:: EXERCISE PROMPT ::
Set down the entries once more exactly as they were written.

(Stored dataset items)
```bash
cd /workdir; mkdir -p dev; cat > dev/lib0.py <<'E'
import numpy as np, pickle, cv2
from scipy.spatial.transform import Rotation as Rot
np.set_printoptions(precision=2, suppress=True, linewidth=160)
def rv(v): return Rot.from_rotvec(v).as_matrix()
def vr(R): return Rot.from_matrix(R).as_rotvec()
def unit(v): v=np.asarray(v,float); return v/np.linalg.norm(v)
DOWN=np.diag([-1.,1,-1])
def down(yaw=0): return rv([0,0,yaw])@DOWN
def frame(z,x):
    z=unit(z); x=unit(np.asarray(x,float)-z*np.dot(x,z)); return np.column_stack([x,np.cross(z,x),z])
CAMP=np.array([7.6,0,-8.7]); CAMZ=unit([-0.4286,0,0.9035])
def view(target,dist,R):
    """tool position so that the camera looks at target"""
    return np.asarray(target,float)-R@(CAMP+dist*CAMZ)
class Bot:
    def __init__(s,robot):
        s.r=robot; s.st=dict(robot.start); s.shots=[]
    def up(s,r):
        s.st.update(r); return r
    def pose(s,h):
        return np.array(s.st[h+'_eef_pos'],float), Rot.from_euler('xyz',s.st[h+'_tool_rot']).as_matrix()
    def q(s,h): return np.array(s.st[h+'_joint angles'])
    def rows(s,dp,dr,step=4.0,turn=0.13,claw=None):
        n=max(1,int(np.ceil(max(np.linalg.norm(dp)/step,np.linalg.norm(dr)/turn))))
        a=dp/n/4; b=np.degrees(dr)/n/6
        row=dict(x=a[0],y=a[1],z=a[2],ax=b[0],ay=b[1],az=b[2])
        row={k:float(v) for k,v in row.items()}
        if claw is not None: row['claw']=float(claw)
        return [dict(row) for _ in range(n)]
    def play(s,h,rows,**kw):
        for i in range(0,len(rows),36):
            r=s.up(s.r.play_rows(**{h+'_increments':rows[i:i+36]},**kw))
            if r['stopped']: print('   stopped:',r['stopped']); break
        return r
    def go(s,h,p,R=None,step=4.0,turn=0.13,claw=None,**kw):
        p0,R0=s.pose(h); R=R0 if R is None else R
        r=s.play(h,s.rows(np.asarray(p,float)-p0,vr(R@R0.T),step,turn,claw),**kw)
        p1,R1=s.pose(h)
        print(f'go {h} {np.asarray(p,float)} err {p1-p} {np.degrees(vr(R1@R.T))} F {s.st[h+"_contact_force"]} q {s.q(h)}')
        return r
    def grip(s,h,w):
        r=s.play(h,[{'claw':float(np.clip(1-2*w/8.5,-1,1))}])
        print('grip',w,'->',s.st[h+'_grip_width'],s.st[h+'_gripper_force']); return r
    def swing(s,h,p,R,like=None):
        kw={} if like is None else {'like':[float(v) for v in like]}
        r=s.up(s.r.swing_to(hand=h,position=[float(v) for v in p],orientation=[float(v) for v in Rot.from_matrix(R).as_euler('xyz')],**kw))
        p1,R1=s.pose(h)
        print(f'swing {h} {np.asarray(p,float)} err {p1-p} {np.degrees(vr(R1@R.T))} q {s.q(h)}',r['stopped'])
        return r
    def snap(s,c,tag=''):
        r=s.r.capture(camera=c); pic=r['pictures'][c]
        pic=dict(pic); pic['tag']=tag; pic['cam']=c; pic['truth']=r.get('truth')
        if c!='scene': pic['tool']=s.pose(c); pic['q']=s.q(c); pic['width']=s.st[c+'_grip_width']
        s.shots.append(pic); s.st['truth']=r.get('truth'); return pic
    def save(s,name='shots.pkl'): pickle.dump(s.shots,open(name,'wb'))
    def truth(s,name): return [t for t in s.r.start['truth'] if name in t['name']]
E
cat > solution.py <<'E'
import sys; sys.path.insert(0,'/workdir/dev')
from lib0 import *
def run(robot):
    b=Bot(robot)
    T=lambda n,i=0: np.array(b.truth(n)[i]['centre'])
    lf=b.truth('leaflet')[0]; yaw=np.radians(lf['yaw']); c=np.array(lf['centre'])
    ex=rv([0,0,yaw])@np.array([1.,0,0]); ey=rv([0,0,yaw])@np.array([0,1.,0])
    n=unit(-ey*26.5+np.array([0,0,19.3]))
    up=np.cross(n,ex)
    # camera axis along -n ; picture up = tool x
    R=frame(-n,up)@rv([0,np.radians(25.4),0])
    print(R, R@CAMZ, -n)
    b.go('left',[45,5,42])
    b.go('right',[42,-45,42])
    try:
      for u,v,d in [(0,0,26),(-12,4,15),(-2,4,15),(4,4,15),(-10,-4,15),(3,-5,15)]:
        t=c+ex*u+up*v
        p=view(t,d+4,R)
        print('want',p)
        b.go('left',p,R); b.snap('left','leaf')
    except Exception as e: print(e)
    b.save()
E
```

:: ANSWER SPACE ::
```bash
cd /workdir; mkdir -p dev; cat > dev/lib0.py <<'E'
import numpy as np, pickle, cv2
from scipy.spatial.transform import Rotation as Rot
np.set_printoptions(precision=2, suppress=True, linewidth=160)
def rv(v): return Rot.from_rotvec(v).as_matrix()
def vr(R): return Rot.from_matrix(R).as_rotvec()
def unit(v): v=np.asarray(v,float); return v/np.linalg.norm(v)
DOWN=np.diag([-1.,1,-1])
def down(yaw=0): return rv([0,0,yaw])@DOWN
def frame(z,x):
    z=unit(z); x=unit(np.asarray(x,float)-z*np.dot(x,z)); return np.column_stack([x,np.cross(z,x),z])
CAMP=np.array([7.6,0,-8.7]); CAMZ=unit([-0.4286,0,0.9035])
def view(target,dist,R):
    """tool position so that the camera looks at target"""
    return np.asarray(target,float)-R@(CAMP+dist*CAMZ)
class Bot:
    def __init__(s,robot):
        s.r=robot; s.st=dict(robot.start); s.shots=[]
    def up(s,r):
        s.st.update(r); return r
    def pose(s,h):
        return np.array(s.st[h+'_eef_pos'],float), Rot.from_euler('xyz',s.st[h+'_tool_rot']).as_matrix()
    def q(s,h): return np.array(s.st[h+'_joint angles'])
    def rows(s,dp,dr,step=4.0,turn=0.13,claw=None):
        n=max(1,int(np.ceil(max(np.linalg.norm(dp)/step,np.linalg.norm(dr)/turn))))
        a=dp/n/4; b=np.degrees(dr)/n/6
        row=dict(x=a[0],y=a[1],z=a[2],ax=b[0],ay=b[1],az=b[2])
        row={k:float(v) for k,v in row.items()}
        if claw is not None: row['claw']=float(claw)
        return [dict(row) for _ in range(n)]
    def play(s,h,rows,**kw):
        for i in range(0,len(rows),36):
            r=s.up(s.r.play_rows(**{h+'_increments':rows[i:i+36]},**kw))
            if r['stopped']: print('   stopped:',r['stopped']); break
        return r
    def go(s,h,p,R=None,step=4.0,turn=0.13,claw=None,**kw):
        p0,R0=s.pose(h); R=R0 if R is None else R
        r=s.play(h,s.rows(np.asarray(p,float)-p0,vr(R@R0.T),step,turn,claw),**kw)
        p1,R1=s.pose(h)
        print(f'go {h} {np.asarray(p,float)} err {p1-p} {np.degrees(vr(R1@R.T))} F {s.st[h+"_contact_force"]} q {s.q(h)}')
        return r
    def grip(s,h,w):
        r=s.play(h,[{'claw':float(np.clip(1-2*w/8.5,-1,1))}])
        print('grip',w,'->',s.st[h+'_grip_width'],s.st[h+'_gripper_force']); return r
    def swing(s,h,p,R,like=None):
        kw={} if like is None else {'like':[float(v) for v in like]}
        r=s.up(s.r.swing_to(hand=h,position=[float(v) for v in p],orientation=[float(v) for v in Rot.from_matrix(R).as_euler('xyz')],**kw))
        p1,R1=s.pose(h)
        print(f'swing {h} {np.asarray(p,float)} err {p1-p} {np.degrees(vr(R1@R.T))} q {s.q(h)}',r['stopped'])
        return r
    def snap(s,c,tag=''):
        r=s.r.capture(camera=c); pic=r['pictures'][c]
        pic=dict(pic); pic['tag']=tag; pic['cam']=c; pic['truth']=r.get('truth')
        if c!='scene': pic['tool']=s.pose(c); pic['q']=s.q(c); pic['width']=s.st[c+'_grip_width']
        s.shots.append(pic); s.st['truth']=r.get('truth'); return pic
    def save(s,name='shots.pkl'): pickle.dump(s.shots,open(name,'wb'))
    def truth(s,name): return [t for t in s.r.start['truth'] if name in t['name']]
E
cat > solution.py <<'E'
import sys; sys.path.insert(0,'/workdir/dev')
from lib0 import *
def run(robot):
    b=Bot(robot)
    T=lambda n,i=0: np.array(b.truth(n)[i]['centre'])
    lf=b.truth('leaflet')[0]; yaw=np.radians(lf['yaw']); c=np.array(lf['centre'])
    ex=rv([0,0,yaw])@np.array([1.,0,0]); ey=rv([0,0,yaw])@np.array([0,1.,0])
    n=unit(-ey*26.5+np.array([0,0,19.3]))
    up=np.cross(n,ex)
    # camera axis along -n ; picture up = tool x
    R=frame(-n,up)@rv([0,np.radians(25.4),0])
    print(R, R@CAMZ, -n)
    b.go('left',[45,5,42])
    b.go('right',[42,-45,42])
    try:
      for u,v,d in [(0,0,26),(-12,4,15),(-2,4,15),(4,4,15),(-10,-4,15),(3,-5,15)]:
        t=c+ex*u+up*v
        p=view(t,d+4,R)
        print('want',p)
        b.go('left',p,R); b.snap('left','leaf')
    except Exception as e: print(e)
    b.save()
E
```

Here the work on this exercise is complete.